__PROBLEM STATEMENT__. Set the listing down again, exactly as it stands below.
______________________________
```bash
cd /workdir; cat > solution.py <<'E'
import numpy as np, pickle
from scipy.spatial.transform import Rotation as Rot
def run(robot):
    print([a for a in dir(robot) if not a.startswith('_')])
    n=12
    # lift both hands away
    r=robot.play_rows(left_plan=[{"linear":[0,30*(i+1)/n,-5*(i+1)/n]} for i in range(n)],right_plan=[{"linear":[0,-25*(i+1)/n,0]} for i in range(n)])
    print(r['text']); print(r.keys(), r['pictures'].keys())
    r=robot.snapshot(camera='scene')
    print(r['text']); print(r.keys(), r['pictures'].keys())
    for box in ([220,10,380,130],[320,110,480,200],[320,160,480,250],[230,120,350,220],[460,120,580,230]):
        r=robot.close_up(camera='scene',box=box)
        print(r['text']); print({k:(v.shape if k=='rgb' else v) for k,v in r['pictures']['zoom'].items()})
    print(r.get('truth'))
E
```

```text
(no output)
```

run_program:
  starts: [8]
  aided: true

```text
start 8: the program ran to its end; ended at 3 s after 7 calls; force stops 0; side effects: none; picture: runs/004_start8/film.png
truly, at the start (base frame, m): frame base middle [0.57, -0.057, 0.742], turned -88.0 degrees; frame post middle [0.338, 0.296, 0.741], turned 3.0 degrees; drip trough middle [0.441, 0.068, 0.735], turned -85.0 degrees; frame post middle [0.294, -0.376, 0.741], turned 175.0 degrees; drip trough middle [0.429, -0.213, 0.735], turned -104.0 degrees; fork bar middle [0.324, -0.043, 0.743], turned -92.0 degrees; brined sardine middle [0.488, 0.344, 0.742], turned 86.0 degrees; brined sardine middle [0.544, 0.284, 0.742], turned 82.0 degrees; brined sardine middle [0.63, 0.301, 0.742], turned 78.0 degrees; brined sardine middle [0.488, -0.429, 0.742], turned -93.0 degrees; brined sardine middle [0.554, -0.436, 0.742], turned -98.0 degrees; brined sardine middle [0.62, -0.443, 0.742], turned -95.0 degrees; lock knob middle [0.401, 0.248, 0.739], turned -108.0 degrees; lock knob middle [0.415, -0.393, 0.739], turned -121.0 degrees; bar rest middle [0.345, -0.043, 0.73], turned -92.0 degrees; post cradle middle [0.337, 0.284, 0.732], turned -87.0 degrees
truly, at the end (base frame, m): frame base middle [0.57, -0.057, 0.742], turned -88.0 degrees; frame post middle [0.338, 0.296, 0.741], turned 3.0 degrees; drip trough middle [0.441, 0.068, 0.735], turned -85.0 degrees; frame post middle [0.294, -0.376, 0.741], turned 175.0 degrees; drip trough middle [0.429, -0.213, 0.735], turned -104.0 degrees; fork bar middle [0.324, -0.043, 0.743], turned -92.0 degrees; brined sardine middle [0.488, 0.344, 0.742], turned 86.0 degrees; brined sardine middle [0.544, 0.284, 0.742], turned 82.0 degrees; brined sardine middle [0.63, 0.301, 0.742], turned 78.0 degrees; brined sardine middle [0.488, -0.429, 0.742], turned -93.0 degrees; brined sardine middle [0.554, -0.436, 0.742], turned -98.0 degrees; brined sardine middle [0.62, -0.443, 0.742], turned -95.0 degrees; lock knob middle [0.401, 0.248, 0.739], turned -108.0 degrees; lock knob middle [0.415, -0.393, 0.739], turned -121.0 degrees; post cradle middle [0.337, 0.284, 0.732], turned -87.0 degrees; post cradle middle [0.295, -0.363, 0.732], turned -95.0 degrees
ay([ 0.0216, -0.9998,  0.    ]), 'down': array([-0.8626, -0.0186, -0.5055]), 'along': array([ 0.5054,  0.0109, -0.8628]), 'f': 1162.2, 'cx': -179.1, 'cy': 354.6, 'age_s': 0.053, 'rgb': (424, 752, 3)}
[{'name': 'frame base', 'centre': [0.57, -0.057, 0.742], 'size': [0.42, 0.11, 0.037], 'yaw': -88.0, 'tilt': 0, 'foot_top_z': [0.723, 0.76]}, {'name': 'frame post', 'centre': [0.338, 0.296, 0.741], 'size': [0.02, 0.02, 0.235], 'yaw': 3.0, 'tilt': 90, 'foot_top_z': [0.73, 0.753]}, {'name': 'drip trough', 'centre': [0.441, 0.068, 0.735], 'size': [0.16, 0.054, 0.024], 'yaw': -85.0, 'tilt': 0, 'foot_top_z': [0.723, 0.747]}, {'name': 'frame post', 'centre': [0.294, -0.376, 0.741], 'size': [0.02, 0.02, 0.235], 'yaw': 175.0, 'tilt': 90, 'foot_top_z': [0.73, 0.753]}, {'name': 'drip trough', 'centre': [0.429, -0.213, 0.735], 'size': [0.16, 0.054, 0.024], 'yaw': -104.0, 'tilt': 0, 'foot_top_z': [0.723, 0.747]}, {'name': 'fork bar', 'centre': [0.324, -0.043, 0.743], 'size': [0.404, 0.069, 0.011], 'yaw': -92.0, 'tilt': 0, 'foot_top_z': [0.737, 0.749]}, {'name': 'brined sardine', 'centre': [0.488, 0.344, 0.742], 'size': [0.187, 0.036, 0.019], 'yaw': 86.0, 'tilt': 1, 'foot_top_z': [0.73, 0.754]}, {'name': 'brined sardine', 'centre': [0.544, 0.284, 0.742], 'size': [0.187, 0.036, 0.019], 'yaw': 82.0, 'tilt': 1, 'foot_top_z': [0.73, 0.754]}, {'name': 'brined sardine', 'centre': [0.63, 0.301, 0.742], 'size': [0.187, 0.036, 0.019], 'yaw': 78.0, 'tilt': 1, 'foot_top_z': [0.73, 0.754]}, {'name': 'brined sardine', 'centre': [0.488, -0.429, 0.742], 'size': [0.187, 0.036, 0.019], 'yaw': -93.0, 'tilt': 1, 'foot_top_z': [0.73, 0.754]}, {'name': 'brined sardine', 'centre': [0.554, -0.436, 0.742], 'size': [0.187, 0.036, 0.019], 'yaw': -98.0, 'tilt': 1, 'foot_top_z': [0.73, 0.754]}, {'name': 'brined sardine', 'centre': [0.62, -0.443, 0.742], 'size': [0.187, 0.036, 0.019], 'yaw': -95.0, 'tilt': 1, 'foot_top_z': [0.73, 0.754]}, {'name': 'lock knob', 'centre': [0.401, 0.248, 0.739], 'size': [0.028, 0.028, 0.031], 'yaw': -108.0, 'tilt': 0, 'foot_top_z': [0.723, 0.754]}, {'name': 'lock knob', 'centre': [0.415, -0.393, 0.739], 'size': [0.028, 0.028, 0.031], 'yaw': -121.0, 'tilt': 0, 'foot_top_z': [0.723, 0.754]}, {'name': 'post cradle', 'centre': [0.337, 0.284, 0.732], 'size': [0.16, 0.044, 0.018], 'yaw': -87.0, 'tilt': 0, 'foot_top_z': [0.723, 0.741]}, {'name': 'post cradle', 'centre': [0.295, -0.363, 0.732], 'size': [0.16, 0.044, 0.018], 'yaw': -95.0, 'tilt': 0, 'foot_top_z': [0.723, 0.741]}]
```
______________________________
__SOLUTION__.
```bash
cd /workdir; cat > solution.py <<'E'
import numpy as np, pickle
from scipy.spatial.transform import Rotation as Rot
def run(robot):
    print([a for a in dir(robot) if not a.startswith('_')])
    n=12
    # lift both hands away
    r=robot.play_rows(left_plan=[{"linear":[0,30*(i+1)/n,-5*(i+1)/n]} for i in range(n)],right_plan=[{"linear":[0,-25*(i+1)/n,0]} for i in range(n)])
    print(r['text']); print(r.keys(), r['pictures'].keys())
    r=robot.snapshot(camera='scene')
    print(r['text']); print(r.keys(), r['pictures'].keys())
    for box in ([220,10,380,130],[320,110,480,200],[320,160,480,250],[230,120,350,220],[460,120,580,230]):
        r=robot.close_up(camera='scene',box=box)
        print(r['text']); print({k:(v.shape if k=='rgb' else v) for k,v in r['pictures']['zoom'].items()})
    print(r.get('truth'))
E
```

```text
(no output)
```

run_program:
  starts: [8]
  aided: true

```text
start 8: the program ran to its end; ended at 3 s after 7 calls; force stops 0; side effects: none; picture: runs/004_start8/film.png
truly, at the start (base frame, m): frame base middle [0.57, -0.057, 0.742], turned -88.0 degrees; frame post middle [0.338, 0.296, 0.741], turned 3.0 degrees; drip trough middle [0.441, 0.068, 0.735], turned -85.0 degrees; frame post middle [0.294, -0.376, 0.741], turned 175.0 degrees; drip trough middle [0.429, -0.213, 0.735], turned -104.0 degrees; fork bar middle [0.324, -0.043, 0.743], turned -92.0 degrees; brined sardine middle [0.488, 0.344, 0.742], turned 86.0 degrees; brined sardine middle [0.544, 0.284, 0.742], turned 82.0 degrees; brined sardine middle [0.63, 0.301, 0.742], turned 78.0 degrees; brined sardine middle [0.488, -0.429, 0.742], turned -93.0 degrees; brined sardine middle [0.554, -0.436, 0.742], turned -98.0 degrees; brined sardine middle [0.62, -0.443, 0.742], turned -95.0 degrees; lock knob middle [0.401, 0.248, 0.739], turned -108.0 degrees; lock knob middle [0.415, -0.393, 0.739], turned -121.0 degrees; bar rest middle [0.345, -0.043, 0.73], turned -92.0 degrees; post cradle middle [0.337, 0.284, 0.732], turned -87.0 degrees
truly, at the end (base frame, m): frame base middle [0.57, -0.057, 0.742], turned -88.0 degrees; frame post middle [0.338, 0.296, 0.741], turned 3.0 degrees; drip trough middle [0.441, 0.068, 0.735], turned -85.0 degrees; frame post middle [0.294, -0.376, 0.741], turned 175.0 degrees; drip trough middle [0.429, -0.213, 0.735], turned -104.0 degrees; fork bar middle [0.324, -0.043, 0.743], turned -92.0 degrees; brined sardine middle [0.488, 0.344, 0.742], turned 86.0 degrees; brined sardine middle [0.544, 0.284, 0.742], turned 82.0 degrees; brined sardine middle [0.63, 0.301, 0.742], turned 78.0 degrees; brined sardine middle [0.488, -0.429, 0.742], turned -93.0 degrees; brined sardine middle [0.554, -0.436, 0.742], turned -98.0 degrees; brined sardine middle [0.62, -0.443, 0.742], turned -95.0 degrees; lock knob middle [0.401, 0.248, 0.739], turned -108.0 degrees; lock knob middle [0.415, -0.393, 0.739], turned -121.0 degrees; post cradle middle [0.337, 0.284, 0.732], turned -87.0 degrees; post cradle middle [0.295, -0.363, 0.732], turned -95.0 degrees
ay([ 0.0216, -0.9998,  0.    ]), 'down': array([-0.8626, -0.0186, -0.5055]), 'along': array([ 0.5054,  0.0109, -0.8628]), 'f': 1162.2, 'cx': -179.1, 'cy': 354.6, 'age_s': 0.053, 'rgb': (424, 752, 3)}
[{'name': 'frame base', 'centre': [0.57, -0.057, 0.742], 'size': [0.42, 0.11, 0.037], 'yaw': -88.0, 'tilt': 0, 'foot_top_z': [0.723, 0.76]}, {'name': 'frame post', 'centre': [0.338, 0.296, 0.741], 'size': [0.02, 0.02, 0.235], 'yaw': 3.0, 'tilt': 90, 'foot_top_z': [0.73, 0.753]}, {'name': 'drip trough', 'centre': [0.441, 0.068, 0.735], 'size': [0.16, 0.054, 0.024], 'yaw': -85.0, 'tilt': 0, 'foot_top_z': [0.723, 0.747]}, {'name': 'frame post', 'centre': [0.294, -0.376, 0.741], 'size': [0.02, 0.02, 0.235], 'yaw': 175.0, 'tilt': 90, 'foot_top_z': [0.73, 0.753]}, {'name': 'drip trough', 'centre': [0.429, -0.213, 0.735], 'size': [0.16, 0.054, 0.024], 'yaw': -104.0, 'tilt': 0, 'foot_top_z': [0.723, 0.747]}, {'name': 'fork bar', 'centre': [0.324, -0.043, 0.743], 'size': [0.404, 0.069, 0.011], 'yaw': -92.0, 'tilt': 0, 'foot_top_z': [0.737, 0.749]}, {'name': 'brined sardine', 'centre': [0.488, 0.344, 0.742], 'size': [0.187, 0.036, 0.019], 'yaw': 86.0, 'tilt': 1, 'foot_top_z': [0.73, 0.754]}, {'name': 'brined sardine', 'centre': [0.544, 0.284, 0.742], 'size': [0.187, 0.036, 0.019], 'yaw': 82.0, 'tilt': 1, 'foot_top_z': [0.73, 0.754]}, {'name': 'brined sardine', 'centre': [0.63, 0.301, 0.742], 'size': [0.187, 0.036, 0.019], 'yaw': 78.0, 'tilt': 1, 'foot_top_z': [0.73, 0.754]}, {'name': 'brined sardine', 'centre': [0.488, -0.429, 0.742], 'size': [0.187, 0.036, 0.019], 'yaw': -93.0, 'tilt': 1, 'foot_top_z': [0.73, 0.754]}, {'name': 'brined sardine', 'centre': [0.554, -0.436, 0.742], 'size': [0.187, 0.036, 0.019], 'yaw': -98.0, 'tilt': 1, 'foot_top_z': [0.73, 0.754]}, {'name': 'brined sardine', 'centre': [0.62, -0.443, 0.742], 'size': [0.187, 0.036, 0.019], 'yaw': -95.0, 'tilt': 1, 'foot_top_z': [0.73, 0.754]}, {'name': 'lock knob', 'centre': [0.401, 0.248, 0.739], 'size': [0.028, 0.028, 0.031], 'yaw': -108.0, 'tilt': 0, 'foot_top_z': [0.723, 0.754]}, {'name': 'lock knob', 'centre': [0.415, -0.393, 0.739], 'size': [0.028, 0.028, 0.031], 'yaw': -121.0, 'tilt': 0, 'foot_top_z': [0.723, 0.754]}, {'name': 'post cradle', 'centre': [0.337, 0.284, 0.732], 'size': [0.16, 0.044, 0.018], 'yaw': -87.0, 'tilt': 0, 'foot_top_z': [0.723, 0.741]}, {'name': 'post cradle', 'centre': [0.295, -0.363, 0.732], 'size': [0.16, 0.044, 0.018], 'yaw': -95.0, 'tilt': 0, 'foot_top_z': [0.723, 0.741]}]
```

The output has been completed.